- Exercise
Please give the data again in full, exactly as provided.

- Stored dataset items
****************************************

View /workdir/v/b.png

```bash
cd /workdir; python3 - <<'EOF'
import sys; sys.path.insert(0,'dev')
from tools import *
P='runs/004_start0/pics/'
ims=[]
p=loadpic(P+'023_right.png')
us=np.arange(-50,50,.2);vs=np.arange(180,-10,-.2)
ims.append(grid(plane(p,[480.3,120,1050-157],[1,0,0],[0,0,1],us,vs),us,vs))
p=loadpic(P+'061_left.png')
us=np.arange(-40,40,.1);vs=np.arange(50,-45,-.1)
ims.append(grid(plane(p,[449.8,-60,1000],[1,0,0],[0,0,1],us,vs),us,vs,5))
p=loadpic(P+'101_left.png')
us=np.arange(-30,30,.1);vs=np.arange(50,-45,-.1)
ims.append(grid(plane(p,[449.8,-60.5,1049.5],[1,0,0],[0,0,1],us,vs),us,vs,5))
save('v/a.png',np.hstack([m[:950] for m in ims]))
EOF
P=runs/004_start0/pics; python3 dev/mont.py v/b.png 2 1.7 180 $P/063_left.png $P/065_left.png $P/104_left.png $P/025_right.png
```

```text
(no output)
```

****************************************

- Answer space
View /workdir/v/b.png

```bash
cd /workdir; python3 - <<'EOF'
import sys; sys.path.insert(0,'dev')
from tools import *
P='runs/004_start0/pics/'
ims=[]
p=loadpic(P+'023_right.png')
us=np.arange(-50,50,.2);vs=np.arange(180,-10,-.2)
ims.append(grid(plane(p,[480.3,120,1050-157],[1,0,0],[0,0,1],us,vs),us,vs))
p=loadpic(P+'061_left.png')
us=np.arange(-40,40,.1);vs=np.arange(50,-45,-.1)
ims.append(grid(plane(p,[449.8,-60,1000],[1,0,0],[0,0,1],us,vs),us,vs,5))
p=loadpic(P+'101_left.png')
us=np.arange(-30,30,.1);vs=np.arange(50,-45,-.1)
ims.append(grid(plane(p,[449.8,-60.5,1049.5],[1,0,0],[0,0,1],us,vs),us,vs,5))
save('v/a.png',np.hstack([m[:950] for m in ims]))
EOF
P=runs/004_start0/pics; python3 dev/mont.py v/b.png 2 1.7 180 $P/063_left.png $P/065_left.png $P/104_left.png $P/025_right.png
```

```text
(no output)
```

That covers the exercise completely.